It no longer tingles. Claudia Salman-Rath has finished her sporting career. The all-around meeting this weekend in Götzis, which is decisive for the Olympic qualification, will be followed by the 35-year-old. "But probably only on a small screen and behind my son's back," she says. Jakob, born in September 2020, is now in the foreground with his mother. It is difficult for her to leave the offspring to someone else for even an hour, admits the long-time athlete from Frankfurt Eintracht. "I'm even more of a mom than I thought."

That alone is not the reason why the third of the 2017 European Indoor Championships in the long jump decided not to start again. At least she would have liked to say goodbye with a farewell tour. “I always wanted to decide for myself when to stop,” she says. But the left knee doesn't stop hurting even after two operations. First attempts to get fit for jumps again by jogging ended disappointingly in March. “The danger is too great that something will happen,” says Salman-Rath. "I still want to be able to run after my child in ten years."

In order to get the joint in order, the cartilage of which was badly damaged after so many units and the hard training for her long-standing main discipline heptathlon, Salman-Rath had a personal best of 6.94 meters and canceled a double start at the World Championships in London.

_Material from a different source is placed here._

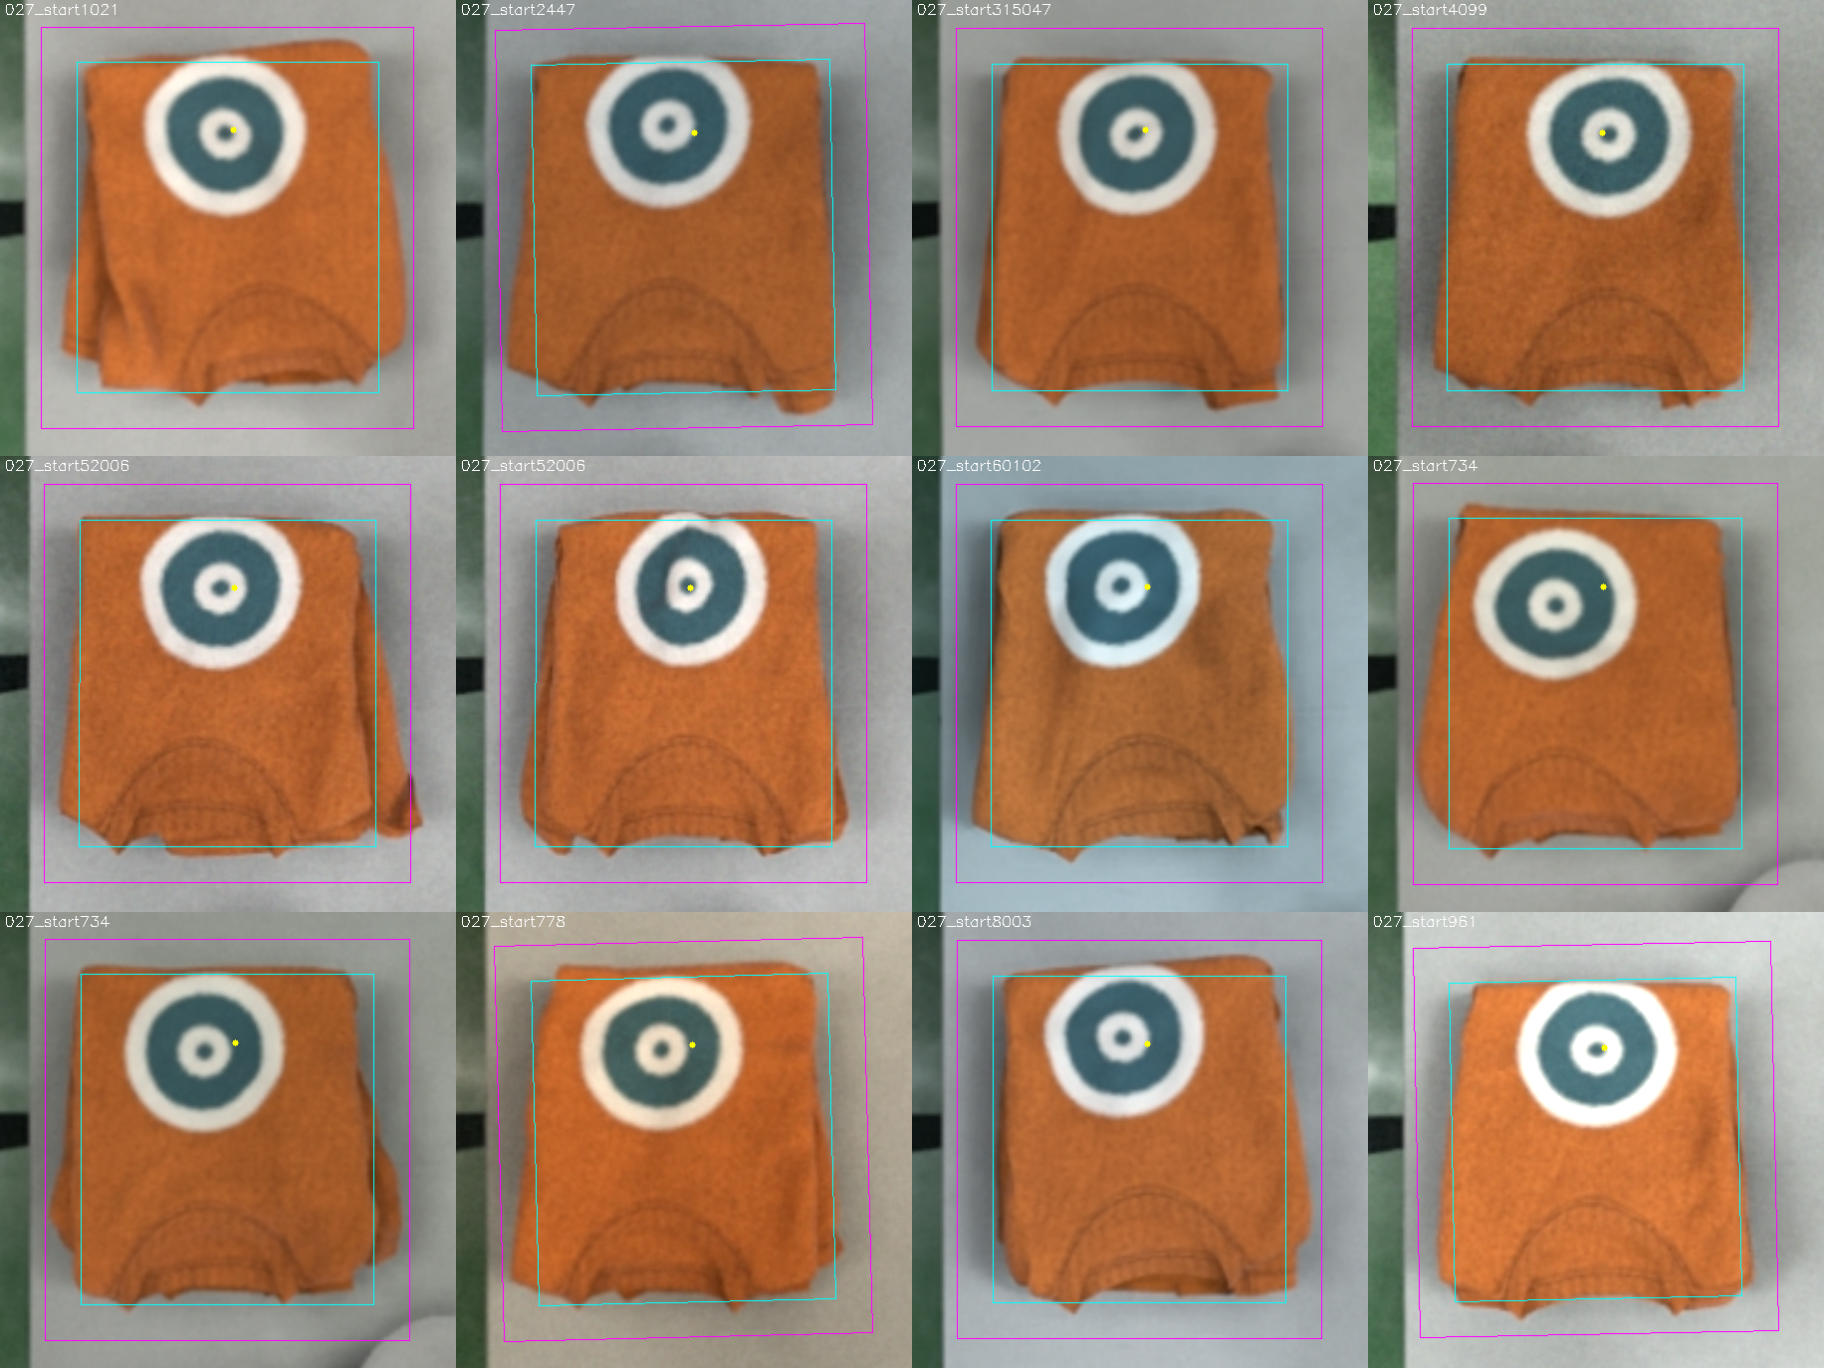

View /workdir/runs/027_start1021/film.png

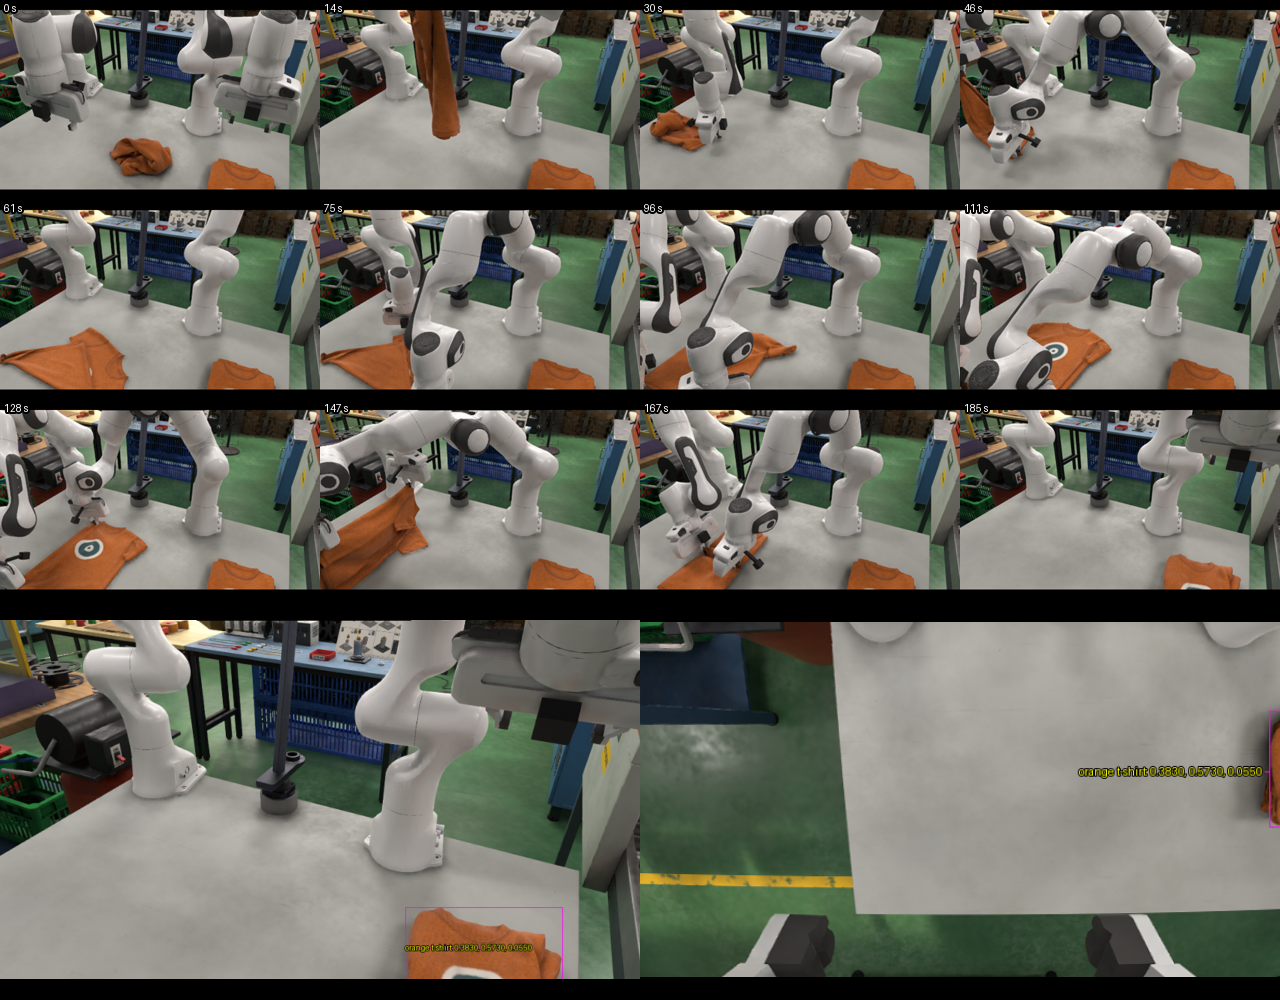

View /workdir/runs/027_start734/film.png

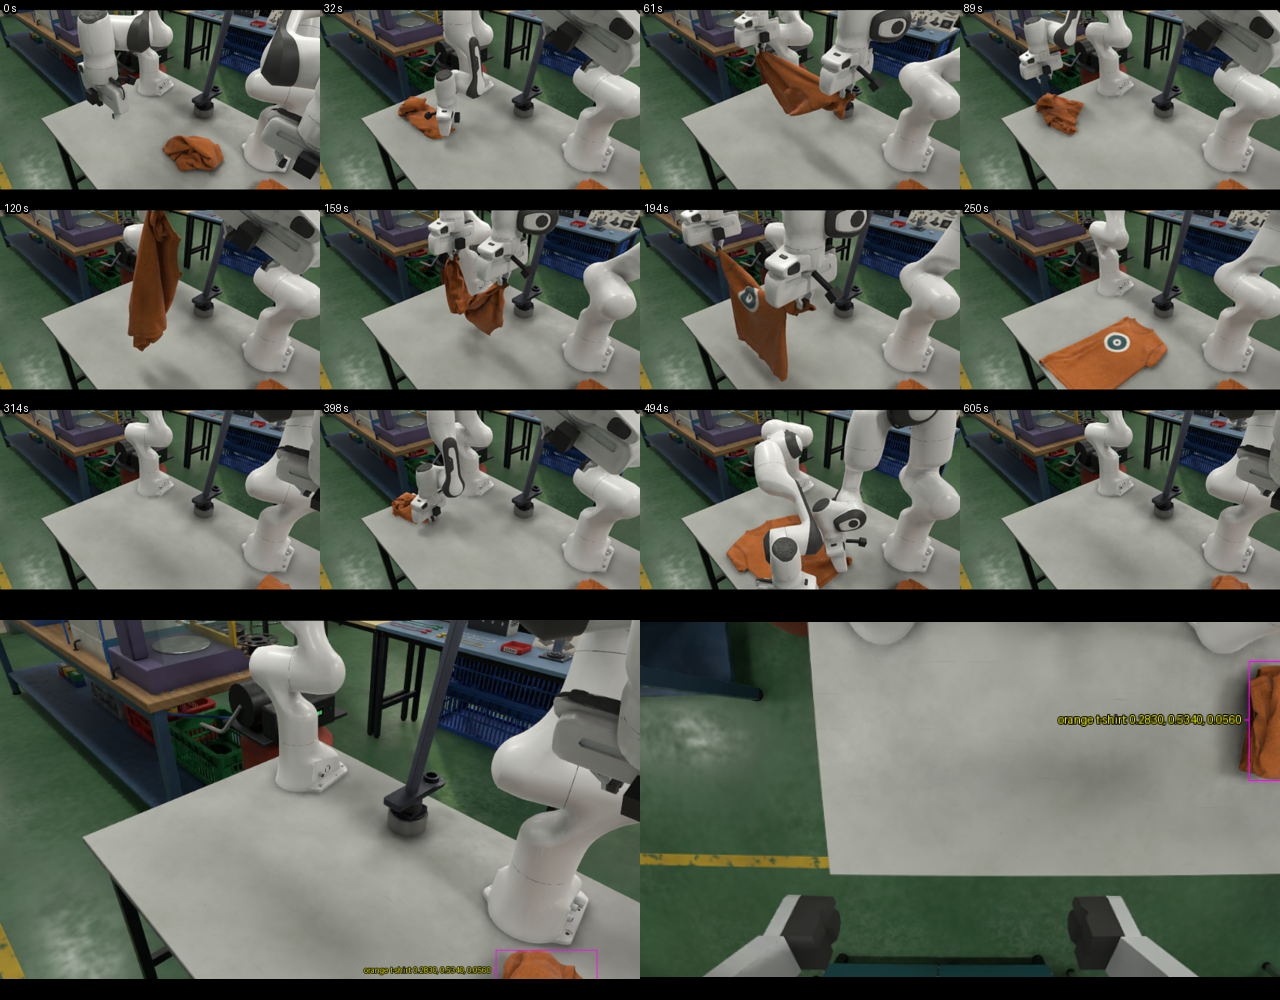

She wanted to take part unencumbered for a second Olympic participation after her 14th place in Rio. "If I had known I wouldn't be coming back, I might have postponed the operation for a year and had one last season in the long jump," she says. After two seasons that were missed due to injuries, the fourth place in the World Championship in the heptathlon in Moscow in 2013, who then missed precious metal by just one second in the final 800-meter run, once again hoped for a last major competition.

Due to the 2020 Tokyo Games being postponed by a year, she wanted to attack again.

But the birth was difficult;

Because of the pandemic, there were hardly any training opportunities.

"The fitness studios were closed and I wouldn't have had time to go to Frankfurt regularly," says the Darmstadt resident.

Taking your baby with you to practice was out of the question: "He's a bright little boy," she says.

Instead of sleeping most of the time, as others had predicted, Jakob wanted to be kept busy all the time.

Salman-Rath wrote one last all-around competition last December.

She kept the individual discipline in the back of her mind for a while.

Then she gave up.

Longing for normal life

"I had a really nice career," the former German champion sums up. She owes a lot to her coaches Jürgen Sammert and Uli Knapp; "They have always brought me out of the lows". Now the social work student longs for a normal life. When Jakob goes to the crèche in autumn, the trained educator wants to write her bachelor thesis and look for a job that does not stress her emotionally too much. “I am a sensitive one,” says Salman-Rath.

She keeps in shape with inline skating and yoga. Götzis did not write off the multiple participant either. When she was still at the start in Austria, her parents always spent a few days of vacation there with her after the hardships. Salman-Rath can well imagine this for the future, combined with the tingling sensation that one feels as a spectator of the cult event.